Para tanto alega, e em síntese, que nasceu a 30 de Abril de 1948, tendo sido registada na Conservatória do Registo Civil apenas como filha de A. N., registada como A. R.; que a Autora é filha de A. R. e de J. S., filho de D. S., nascido a 18 de Janeiro de 1918, e falecido em Fafe, a 07 de Janeiro de 1963; que J. S. faleceu no estado de casado com a Ré M. S., e sem deixar descendentes nem ascendentes vivos; que a mãe da Autora faleceu a 22 de Dezembro de 2012; que J. S. e A. R. namoraram vários anos, tendo mantido relações sexuais de cópula completa nos primeiros 180 dias dos 300 que antecederam o nascimento da Autora; que a Autora foi concebida e nasceu fruto das relações sexuais mantidas entre J. S. e A. R.; que, aquando do nascimento, J. S. não declarou a paternidade da Autora nem a perfilhou, por se ter incompatibilizado com A. R., e depois por ter contraído casamento com a Ré; que, não obstante, J. S. sempre a reconheceu e tratou como filha, permitindo-lhe que o chamasse de pai, presenteando-a nos aniversários e festas de ano, preocupando-se com o seu estado de saúde e com tudo o que se relacionasse com a sua vida, e dedicando-lhe grande afeto e amor; que contribuída com dinheiro para os alimentos da Autora; que, não fora o seu prematuro falecimento, teria perfilhado a Autora; que todos quanto conheciam o falecido J. S. e a mãe da Autora, bem sabem que aquele é o pai da Autora e que a Autora é sua filha; que a mãe da Autora era uma senhora séria e honesta, com elevada reputação pública de integridade moral, tendo mantido relações de sexo exclusivamente com J. S. nos primeiros 180 dias dos 300 que antecederam o nascimento da Autora e ao longo de toda a sua vida, tendo-se mantido e falecido no estado de solteira, só tendo como filha a Autora; e que só neste momento, já após o falecimento da sua mãe, instaurou a presente ação, para não a incomodar, pois sofria com este assunto.

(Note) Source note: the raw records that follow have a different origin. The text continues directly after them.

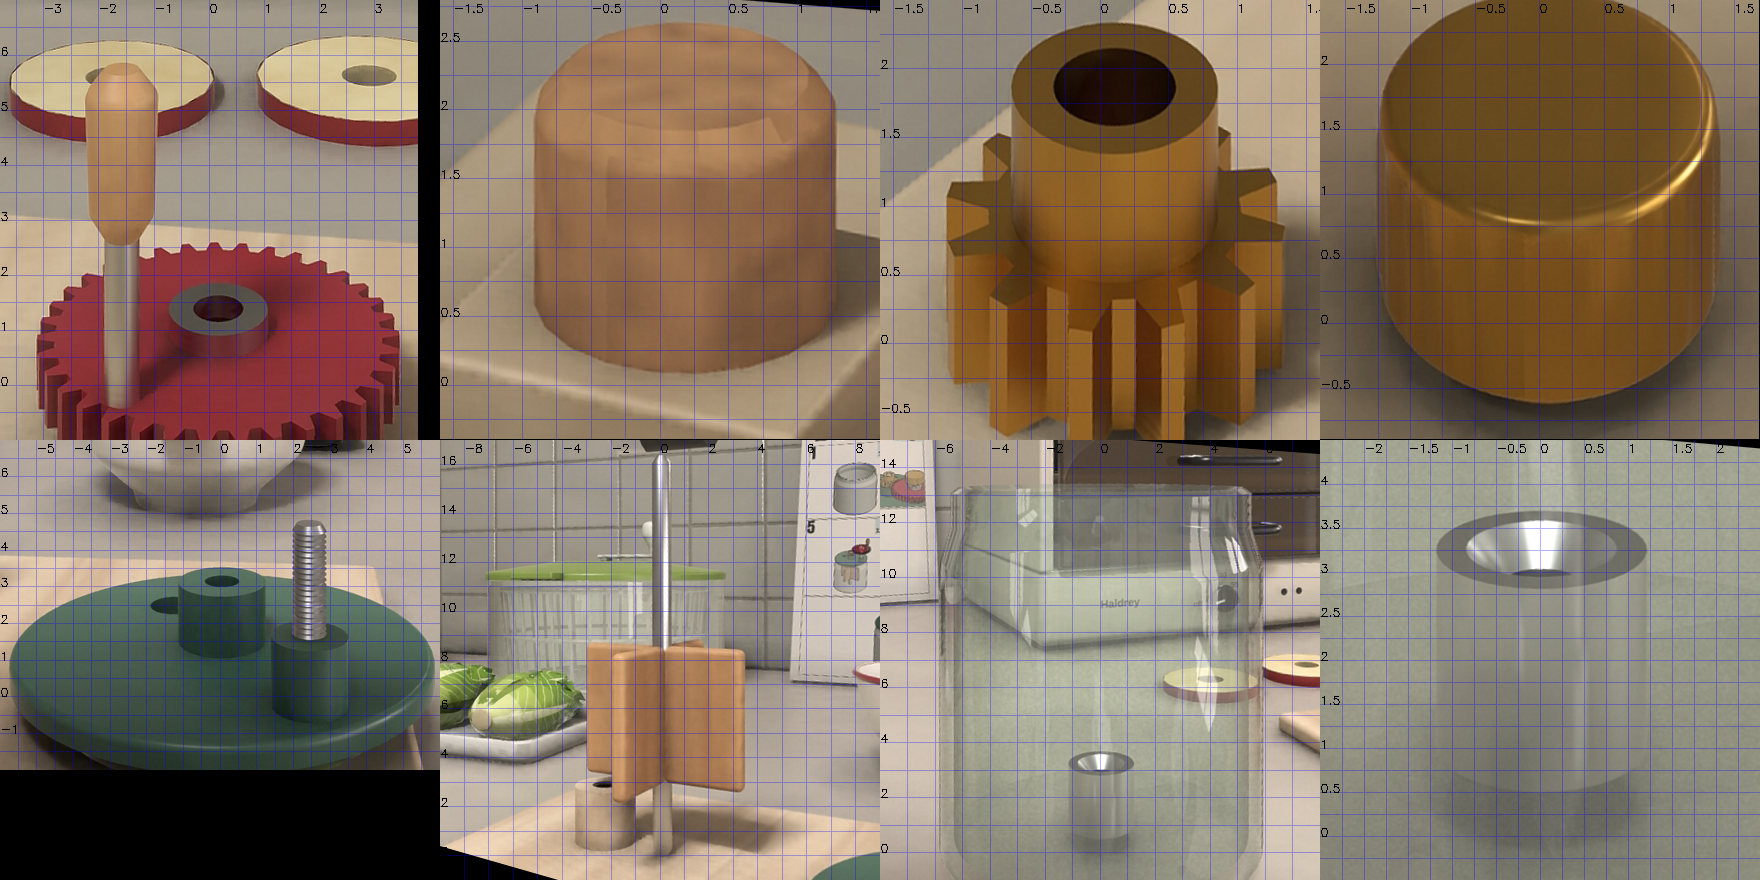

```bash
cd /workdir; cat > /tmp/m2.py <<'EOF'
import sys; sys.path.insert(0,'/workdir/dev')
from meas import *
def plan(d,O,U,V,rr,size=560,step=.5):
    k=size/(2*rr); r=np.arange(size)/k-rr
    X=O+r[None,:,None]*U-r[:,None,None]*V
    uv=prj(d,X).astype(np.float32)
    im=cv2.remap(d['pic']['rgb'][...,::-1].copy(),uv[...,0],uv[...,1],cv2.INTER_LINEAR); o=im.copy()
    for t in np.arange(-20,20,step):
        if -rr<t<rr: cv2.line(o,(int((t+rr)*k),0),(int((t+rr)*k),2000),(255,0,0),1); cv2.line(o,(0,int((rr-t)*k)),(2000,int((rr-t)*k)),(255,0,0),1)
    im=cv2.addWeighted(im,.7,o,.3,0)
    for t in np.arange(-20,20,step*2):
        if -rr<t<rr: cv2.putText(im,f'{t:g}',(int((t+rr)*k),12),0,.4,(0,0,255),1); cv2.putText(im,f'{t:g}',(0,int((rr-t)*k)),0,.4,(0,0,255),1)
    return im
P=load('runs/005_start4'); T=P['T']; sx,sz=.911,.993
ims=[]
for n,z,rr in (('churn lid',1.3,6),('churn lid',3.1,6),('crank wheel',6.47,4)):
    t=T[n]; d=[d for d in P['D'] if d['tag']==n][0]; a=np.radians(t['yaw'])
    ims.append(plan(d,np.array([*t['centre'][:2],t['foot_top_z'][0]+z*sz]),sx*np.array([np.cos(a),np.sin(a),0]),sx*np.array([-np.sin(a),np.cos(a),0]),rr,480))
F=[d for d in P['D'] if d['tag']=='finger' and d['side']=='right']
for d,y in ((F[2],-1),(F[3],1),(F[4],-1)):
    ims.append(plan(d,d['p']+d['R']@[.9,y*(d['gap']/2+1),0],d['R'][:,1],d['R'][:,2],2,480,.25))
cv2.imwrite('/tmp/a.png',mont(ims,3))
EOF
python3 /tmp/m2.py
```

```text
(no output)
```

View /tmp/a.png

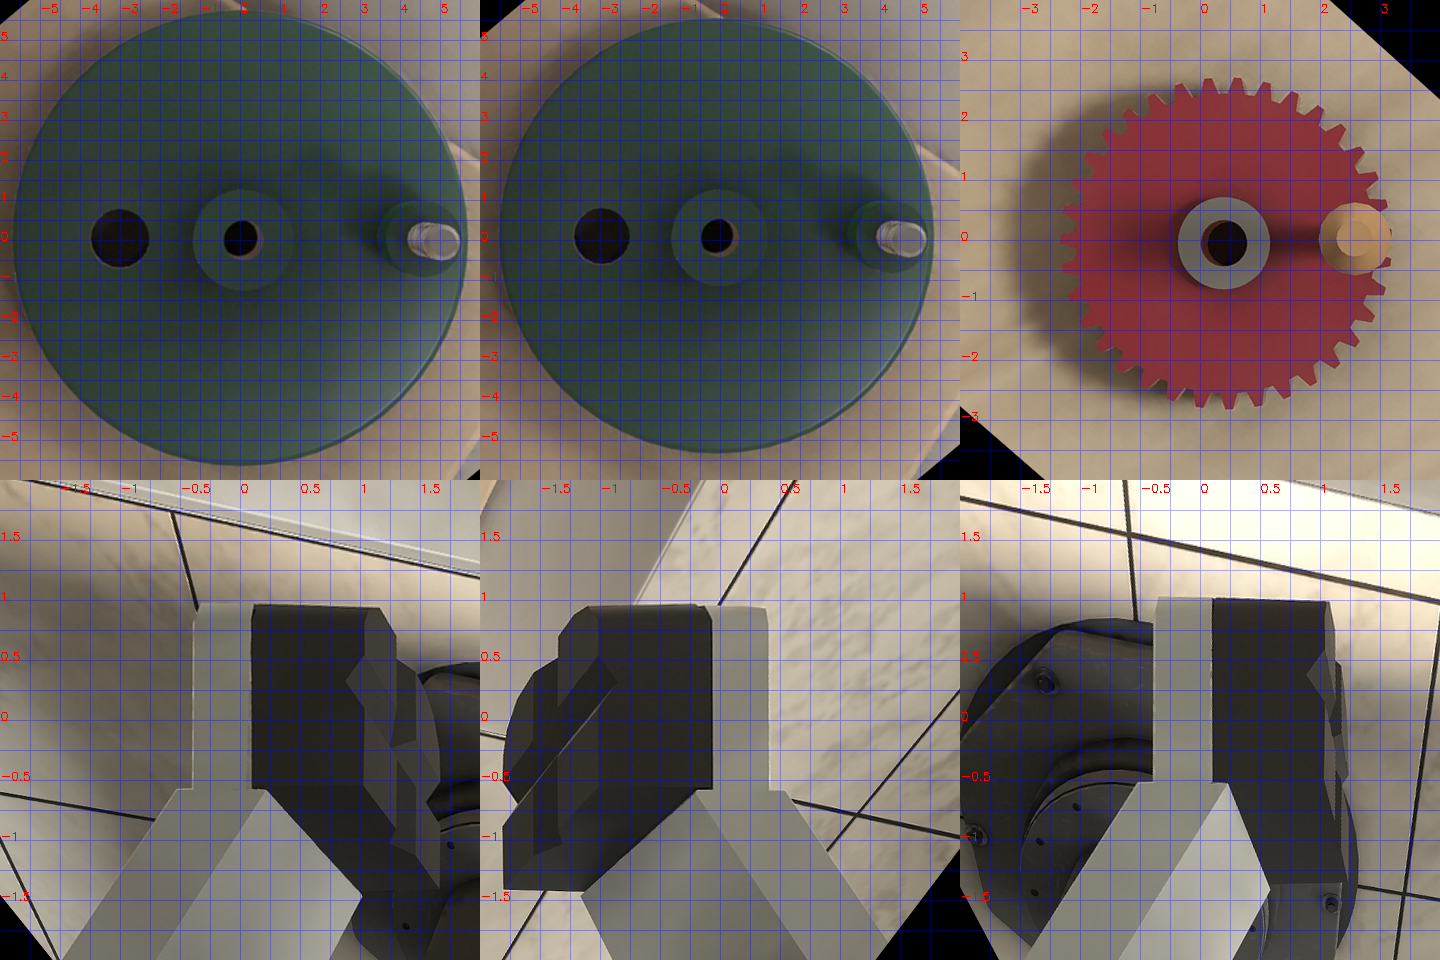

Concluiu pedindo que a presente ação seja julgada procedente, por provada, e que, em consequência, seja a Autora reconhecida como filha de J. S., ordenando-se o respectivo averbamento de tal paternidade no assento de nascimento daquela.
Juntou três certidões de nascimento, dois assentos de óbito, comprovativo de liquidação da taxa de justiça e procuração forense.
Arrolou testemunhas.
A Ré M. S.
, regularmente citada, não apresentou contestação.
Foi proferido despacho saneador, o qual fixou o objeto do litígio e os temas de prova.
Mais foram admitidos os meios de prova e designada data para a realização da audiência de julgamento.
*Realizou-se a audiência de discussão e julgamento e a final foi proferida sentença que julgou procedente a exceção da caducidade e absolveu a R. do pedido.
A A. não se conformou e interpôs o presente recurso de apelação, tendo concluído as suas alegações da seguinte forma: I– A problemática da constitucionalidade ou inconstitucionalidade da fixação de prazos legais para a propositura das acções de investigação da maternidade ou paternidade estabelecidas nos arts. 1817e 1873 do CC não acabou com o surgimento da lei nº 14/2009, de 01/04, depois da força obrigatória da inconstitucionalidade declarada sobre o prazo anterior estabelecido do referido art. 1817, pelo acordão do Tribunal Constitucional nº 23/2006 de 10/01, publicado em D. R. em 08 de Fevereiro de 2006.
II – Continuando a ter de se entender que também os prazos novos estabelecidos no art. 1817 do CC não são prazos cegos e ininterruptos, conforme doutrina do acordão do STJ de 02 de Fevereiro de 2017, proferido no proc. 200/11.8TBFVN.C2.S1; III – Sendo que os prazos do nº 3 do art. 1817, de três anos, é cumulativo com o prazo estabelecido de dez anos estabelecido no nº 1.
IV – Ou seja, o prazo da circunstância superveniente, nunca se esgota nem começa sem ter decorrido o prazo de dez anos.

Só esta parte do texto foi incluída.